Der israelische Fotograf setzt Kameradschaft rund ums Schlachtfeld in Szene. Foto: Adi Nes
© Adi Nes

Fotoausstellung über Männerbilder Wann ist ein Mann ein Mann?

Zarte Cowboys und kuschelige Soldaten: Die Ausstellung „Masculinities“ im Gropius Bau untersucht die vielen Facetten der Männlichkeit.

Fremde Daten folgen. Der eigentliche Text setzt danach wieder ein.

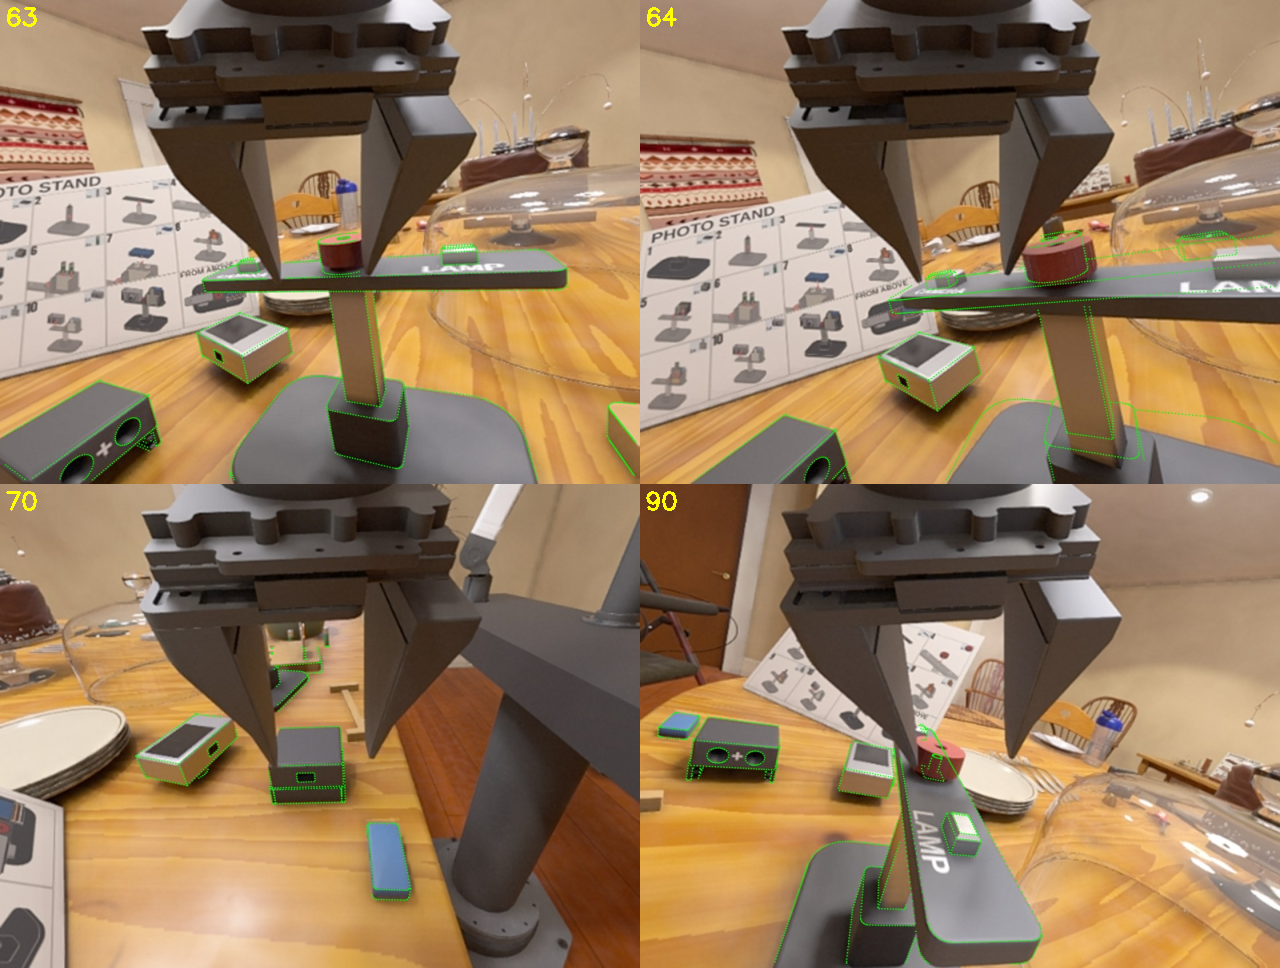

Es ist 170 Jahre her, dass Walt Whitman in seinem berühmten Gedicht „Song of Myself“ schrieb: „I am large, I contain multitudes.“ Dass Genderidentität vielfältig und wandelbar ist, bedarf aber auch heute noch vieler Bücher und Songs, obwohl die Rollenbilder seit den 1960er Jahren deutlich aufgebrochen wurden.

Eine Fotoausstellung im Gropius Bau, übernommen aus dem Barbican Centre in London, spürt den vielfältigen Erscheinungsformen des Männlichen nach. „Masculinities: Liberation through Photography“ soll zeigen, wie Männlichkeit „performativ hergestellt und sozial konstruiert“ wird.

Männer kommen nicht im blauen Strampelanzug auf die Welt, so viel ist klar. Schreien tun sie allerdings auch noch im Erwachsenenalter. Dazu gibt es einen lustigen Videofilm in der Ausstellung.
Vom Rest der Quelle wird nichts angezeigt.